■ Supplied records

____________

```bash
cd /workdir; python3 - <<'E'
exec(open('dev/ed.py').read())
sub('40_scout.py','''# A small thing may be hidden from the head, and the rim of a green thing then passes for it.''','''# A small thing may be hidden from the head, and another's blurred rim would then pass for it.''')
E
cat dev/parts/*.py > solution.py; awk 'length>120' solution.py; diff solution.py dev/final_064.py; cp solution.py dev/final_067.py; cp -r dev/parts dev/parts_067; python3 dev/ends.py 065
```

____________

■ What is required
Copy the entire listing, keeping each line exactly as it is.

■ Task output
```bash
cd /workdir; python3 - <<'E'
exec(open('dev/ed.py').read())
sub('40_scout.py','''# A small thing may be hidden from the head, and the rim of a green thing then passes for it.''','''# A small thing may be hidden from the head, and another's blurred rim would then pass for it.''')
E
cat dev/parts/*.py > solution.py; awk 'length>120' solution.py; diff solution.py dev/final_064.py; cp solution.py dev/final_067.py; cp -r dev/parts dev/parts_067; python3 dev/ends.py 065
```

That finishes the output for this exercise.